To do this, there must be a seamless and efficient response mechanism in place to manage any problems that may arise. Borod said the question is: “What is that mechanism – and is there enough talent out there [to manage it]?”

One mechanism included in all three SolarCity deals appears to involve the role of “transition manager.” This staffer helps institutions to mobilize and plan for transition if something goes wrong.

Communicating How Tax Equity Works

The panelists said tax equity is what has held issuers back from getting into the market; issuers need to put projects into a box that the market understands. According to Steve Viscovich, director at Credit Suisse, “Tax equity needs to be distilled into a simplistic transaction.”

The Solar Access to Public Capital working group, designed to facilitate capital market investment through securitization, is contributing to this effort. The working group recently completed a tandem tax equity solar securitization structure and is working with rating agencies to submit a solar securitization mock filing. The mock filing will gauge how rating agencies will assess solar asset class risks.

One viable solution is the inverted lease structure, in which the tax equity partner is one entity (the lessee) and the assets and manager of the assets are another (the lessor). SolarCity’s July 2014 securitization was built around the inverted lease structure. By separating tax equity from the lessor position (the issuer side), the issuer can mitigate many of the risks the rating agencies are most concerned about. Some of these risks involve pledged assets and control rights.

“Whenever you try to build something on top of existing tax equity, you’re at a negotiating disadvantage and trying to have them to pry their hands off of rights,” Borod said. “If we agree on structures set up from the onset to get tax equity and securitization lined up properly the day you start accumulating assets, you’ll solve the problem.”

Finding Alternative Financing

While these challenges still exist, alternative financing options are available to developers. Alternative investors, most notably traditional utility-scale project finance commercial bank lenders that are accustomed to banking large wind farms, are entering the distributed generation space. Sunrun has completed three back-levered transactions and has raised over $100 million.

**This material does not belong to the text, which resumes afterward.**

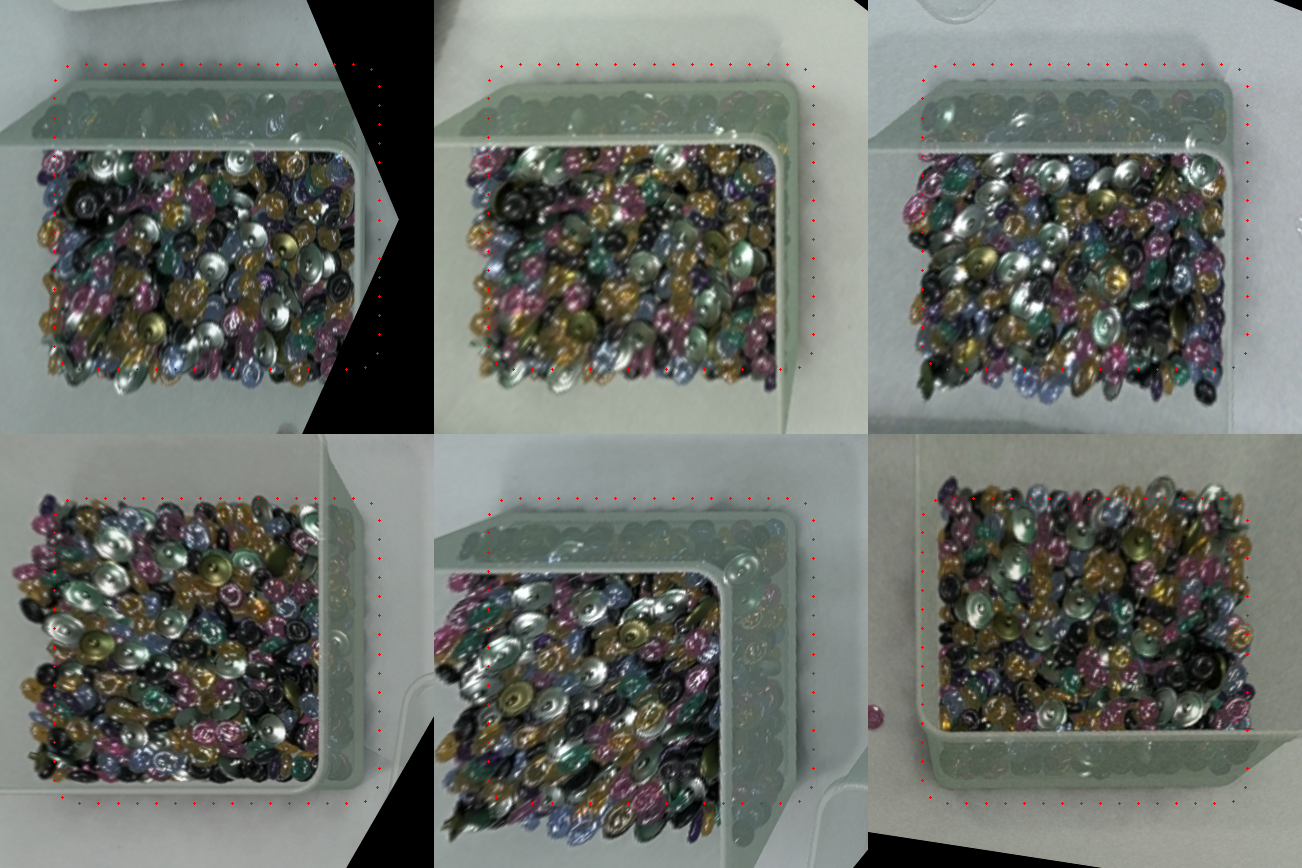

Although these commercial lenders are new to consumer credit in this space, said Abajian, a few deals are complete. Understanding consumer credit is one of the biggest challenges commercial lenders face. Banks are used to working with an investment-grade utility offtaker paying for electricity at a wholesale price that is not expected to default. Now, they are dealing with 4000-5000 offtakers with the risk of default.

An offtaker is defined as a buyer who purchases the product that a project delivers. The offtaker makes an agreement with the project developer regarding the price and volume of the purchase. This provides the project developer with stable funds to repay debt, cover operating costs, and provide a return to the project sponsors.

A healthy appetite for new deals remains. “The entry of commercial banking into distributed generation a year ago has caused a massive spread compression in our asset class, to the tune of 400-500 basis points. That market is healthy and will satisfy industry’s need for some time, but as volume grows and we continue to see 50- to 100-percent growth rates and new customer originations, that market will not be as scalable.”

Spread compression occurs when the price of a bond goes up and therefore, the yield goes down.

Basis points are defined as 1/100 of a percent and are a unit used in the financial industry to describe the value of a yield, equity index, or interest rate.

“Ultimately, we all sit here and agree we need to get into capital markets, but today there are alternative forms that work better with tax equity,” Abajian said. “Other tax equity structures that accommodate investment-grade debt are the ones we’ll have to shift to over time to keep raising massive amounts of capital.”